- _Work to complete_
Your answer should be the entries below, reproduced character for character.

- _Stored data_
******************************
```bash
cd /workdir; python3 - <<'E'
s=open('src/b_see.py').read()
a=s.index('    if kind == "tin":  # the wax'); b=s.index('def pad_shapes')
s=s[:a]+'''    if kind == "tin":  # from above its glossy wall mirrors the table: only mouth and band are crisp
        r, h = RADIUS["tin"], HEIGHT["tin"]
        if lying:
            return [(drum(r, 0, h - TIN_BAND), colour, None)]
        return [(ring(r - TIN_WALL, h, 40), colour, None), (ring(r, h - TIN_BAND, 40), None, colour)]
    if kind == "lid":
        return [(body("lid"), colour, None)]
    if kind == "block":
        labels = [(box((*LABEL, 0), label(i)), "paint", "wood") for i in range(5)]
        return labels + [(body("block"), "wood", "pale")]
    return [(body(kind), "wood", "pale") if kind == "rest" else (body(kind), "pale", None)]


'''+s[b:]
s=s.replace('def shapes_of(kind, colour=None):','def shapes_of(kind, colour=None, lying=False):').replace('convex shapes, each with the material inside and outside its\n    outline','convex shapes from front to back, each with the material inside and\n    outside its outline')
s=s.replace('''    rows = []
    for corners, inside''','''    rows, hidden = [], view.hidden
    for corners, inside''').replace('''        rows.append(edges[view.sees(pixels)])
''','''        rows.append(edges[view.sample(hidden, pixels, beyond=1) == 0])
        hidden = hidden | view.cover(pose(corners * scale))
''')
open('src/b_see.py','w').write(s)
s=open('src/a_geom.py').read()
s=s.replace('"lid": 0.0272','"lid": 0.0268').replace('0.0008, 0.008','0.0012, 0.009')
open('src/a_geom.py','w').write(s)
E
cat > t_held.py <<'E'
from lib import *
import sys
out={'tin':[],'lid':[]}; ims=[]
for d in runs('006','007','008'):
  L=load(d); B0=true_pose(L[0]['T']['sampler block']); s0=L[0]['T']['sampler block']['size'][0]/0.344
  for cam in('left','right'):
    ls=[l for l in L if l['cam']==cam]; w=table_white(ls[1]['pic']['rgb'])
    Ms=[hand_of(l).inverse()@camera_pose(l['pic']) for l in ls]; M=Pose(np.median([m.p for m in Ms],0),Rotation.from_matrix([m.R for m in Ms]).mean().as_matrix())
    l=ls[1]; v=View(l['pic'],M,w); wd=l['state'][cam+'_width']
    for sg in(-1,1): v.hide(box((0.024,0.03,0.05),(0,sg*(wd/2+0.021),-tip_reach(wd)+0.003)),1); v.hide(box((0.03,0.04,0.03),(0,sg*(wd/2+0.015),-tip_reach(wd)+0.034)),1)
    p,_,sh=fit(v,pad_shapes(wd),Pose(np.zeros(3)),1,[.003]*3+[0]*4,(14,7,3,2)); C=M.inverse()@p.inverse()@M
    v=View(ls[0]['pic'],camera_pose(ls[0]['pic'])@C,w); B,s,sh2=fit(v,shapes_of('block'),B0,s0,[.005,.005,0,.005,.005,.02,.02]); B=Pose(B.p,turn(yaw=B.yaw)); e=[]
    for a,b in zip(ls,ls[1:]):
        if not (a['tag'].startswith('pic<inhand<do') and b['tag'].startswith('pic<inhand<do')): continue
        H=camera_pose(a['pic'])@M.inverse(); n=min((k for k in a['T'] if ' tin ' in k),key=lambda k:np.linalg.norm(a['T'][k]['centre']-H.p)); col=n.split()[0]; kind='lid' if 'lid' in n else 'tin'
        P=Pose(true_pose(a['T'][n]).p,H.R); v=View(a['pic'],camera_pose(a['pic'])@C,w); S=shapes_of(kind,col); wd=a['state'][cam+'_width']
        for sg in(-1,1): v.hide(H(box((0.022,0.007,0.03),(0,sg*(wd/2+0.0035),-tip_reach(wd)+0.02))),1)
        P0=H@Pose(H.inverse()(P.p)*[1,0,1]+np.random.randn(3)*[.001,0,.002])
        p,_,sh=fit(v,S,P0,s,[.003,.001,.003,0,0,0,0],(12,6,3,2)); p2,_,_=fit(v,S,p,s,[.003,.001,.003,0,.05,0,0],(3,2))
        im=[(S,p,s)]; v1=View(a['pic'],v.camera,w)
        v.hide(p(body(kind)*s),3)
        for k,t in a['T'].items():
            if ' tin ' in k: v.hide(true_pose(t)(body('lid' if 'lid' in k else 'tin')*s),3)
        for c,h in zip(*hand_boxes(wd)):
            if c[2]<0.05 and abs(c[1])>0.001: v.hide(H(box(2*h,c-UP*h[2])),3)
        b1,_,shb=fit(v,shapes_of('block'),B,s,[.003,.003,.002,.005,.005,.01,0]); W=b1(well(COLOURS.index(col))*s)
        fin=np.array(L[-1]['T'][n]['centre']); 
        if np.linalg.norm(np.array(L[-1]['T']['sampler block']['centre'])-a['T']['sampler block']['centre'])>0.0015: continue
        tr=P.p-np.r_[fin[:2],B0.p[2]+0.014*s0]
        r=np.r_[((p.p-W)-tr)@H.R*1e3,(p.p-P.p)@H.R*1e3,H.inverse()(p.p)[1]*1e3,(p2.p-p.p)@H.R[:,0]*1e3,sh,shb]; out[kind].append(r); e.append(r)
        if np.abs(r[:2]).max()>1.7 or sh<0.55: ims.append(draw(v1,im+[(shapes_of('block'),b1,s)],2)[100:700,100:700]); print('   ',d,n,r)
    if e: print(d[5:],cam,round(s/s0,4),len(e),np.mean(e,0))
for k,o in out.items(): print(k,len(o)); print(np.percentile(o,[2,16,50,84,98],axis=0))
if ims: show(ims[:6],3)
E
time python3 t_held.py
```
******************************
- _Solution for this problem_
```bash
cd /workdir; python3 - <<'E'
s=open('src/b_see.py').read()
a=s.index('    if kind == "tin":  # the wax'); b=s.index('def pad_shapes')
s=s[:a]+'''    if kind == "tin":  # from above its glossy wall mirrors the table: only mouth and band are crisp
        r, h = RADIUS["tin"], HEIGHT["tin"]
        if lying:
            return [(drum(r, 0, h - TIN_BAND), colour, None)]
        return [(ring(r - TIN_WALL, h, 40), colour, None), (ring(r, h - TIN_BAND, 40), None, colour)]
    if kind == "lid":
        return [(body("lid"), colour, None)]
    if kind == "block":
        labels = [(box((*LABEL, 0), label(i)), "paint", "wood") for i in range(5)]
        return labels + [(body("block"), "wood", "pale")]
    return [(body(kind), "wood", "pale") if kind == "rest" else (body(kind), "pale", None)]


'''+s[b:]
s=s.replace('def shapes_of(kind, colour=None):','def shapes_of(kind, colour=None, lying=False):').replace('convex shapes, each with the material inside and outside its\n    outline','convex shapes from front to back, each with the material inside and\n    outside its outline')
s=s.replace('''    rows = []
    for corners, inside''','''    rows, hidden = [], view.hidden
    for corners, inside''').replace('''        rows.append(edges[view.sees(pixels)])
''','''        rows.append(edges[view.sample(hidden, pixels, beyond=1) == 0])
        hidden = hidden | view.cover(pose(corners * scale))
''')
open('src/b_see.py','w').write(s)
s=open('src/a_geom.py').read()
s=s.replace('"lid": 0.0272','"lid": 0.0268').replace('0.0008, 0.008','0.0012, 0.009')
open('src/a_geom.py','w').write(s)
E
cat > t_held.py <<'E'
from lib import *
import sys
out={'tin':[],'lid':[]}; ims=[]
for d in runs('006','007','008'):
  L=load(d); B0=true_pose(L[0]['T']['sampler block']); s0=L[0]['T']['sampler block']['size'][0]/0.344
  for cam in('left','right'):
    ls=[l for l in L if l['cam']==cam]; w=table_white(ls[1]['pic']['rgb'])
    Ms=[hand_of(l).inverse()@camera_pose(l['pic']) for l in ls]; M=Pose(np.median([m.p for m in Ms],0),Rotation.from_matrix([m.R for m in Ms]).mean().as_matrix())
    l=ls[1]; v=View(l['pic'],M,w); wd=l['state'][cam+'_width']
    for sg in(-1,1): v.hide(box((0.024,0.03,0.05),(0,sg*(wd/2+0.021),-tip_reach(wd)+0.003)),1); v.hide(box((0.03,0.04,0.03),(0,sg*(wd/2+0.015),-tip_reach(wd)+0.034)),1)
    p,_,sh=fit(v,pad_shapes(wd),Pose(np.zeros(3)),1,[.003]*3+[0]*4,(14,7,3,2)); C=M.inverse()@p.inverse()@M
    v=View(ls[0]['pic'],camera_pose(ls[0]['pic'])@C,w); B,s,sh2=fit(v,shapes_of('block'),B0,s0,[.005,.005,0,.005,.005,.02,.02]); B=Pose(B.p,turn(yaw=B.yaw)); e=[]
    for a,b in zip(ls,ls[1:]):
        if not (a['tag'].startswith('pic<inhand<do') and b['tag'].startswith('pic<inhand<do')): continue
        H=camera_pose(a['pic'])@M.inverse(); n=min((k for k in a['T'] if ' tin ' in k),key=lambda k:np.linalg.norm(a['T'][k]['centre']-H.p)); col=n.split()[0]; kind='lid' if 'lid' in n else 'tin'
        P=Pose(true_pose(a['T'][n]).p,H.R); v=View(a['pic'],camera_pose(a['pic'])@C,w); S=shapes_of(kind,col); wd=a['state'][cam+'_width']
        for sg in(-1,1): v.hide(H(box((0.022,0.007,0.03),(0,sg*(wd/2+0.0035),-tip_reach(wd)+0.02))),1)
        P0=H@Pose(H.inverse()(P.p)*[1,0,1]+np.random.randn(3)*[.001,0,.002])
        p,_,sh=fit(v,S,P0,s,[.003,.001,.003,0,0,0,0],(12,6,3,2)); p2,_,_=fit(v,S,p,s,[.003,.001,.003,0,.05,0,0],(3,2))
        im=[(S,p,s)]; v1=View(a['pic'],v.camera,w)
        v.hide(p(body(kind)*s),3)
        for k,t in a['T'].items():
            if ' tin ' in k: v.hide(true_pose(t)(body('lid' if 'lid' in k else 'tin')*s),3)
        for c,h in zip(*hand_boxes(wd)):
            if c[2]<0.05 and abs(c[1])>0.001: v.hide(H(box(2*h,c-UP*h[2])),3)
        b1,_,shb=fit(v,shapes_of('block'),B,s,[.003,.003,.002,.005,.005,.01,0]); W=b1(well(COLOURS.index(col))*s)
        fin=np.array(L[-1]['T'][n]['centre']); 
        if np.linalg.norm(np.array(L[-1]['T']['sampler block']['centre'])-a['T']['sampler block']['centre'])>0.0015: continue
        tr=P.p-np.r_[fin[:2],B0.p[2]+0.014*s0]
        r=np.r_[((p.p-W)-tr)@H.R*1e3,(p.p-P.p)@H.R*1e3,H.inverse()(p.p)[1]*1e3,(p2.p-p.p)@H.R[:,0]*1e3,sh,shb]; out[kind].append(r); e.append(r)
        if np.abs(r[:2]).max()>1.7 or sh<0.55: ims.append(draw(v1,im+[(shapes_of('block'),b1,s)],2)[100:700,100:700]); print('   ',d,n,r)
    if e: print(d[5:],cam,round(s/s0,4),len(e),np.mean(e,0))
for k,o in out.items(): print(k,len(o)); print(np.percentile(o,[2,16,50,84,98],axis=0))
if ims: show(ims[:6],3)
E
time python3 t_held.py
```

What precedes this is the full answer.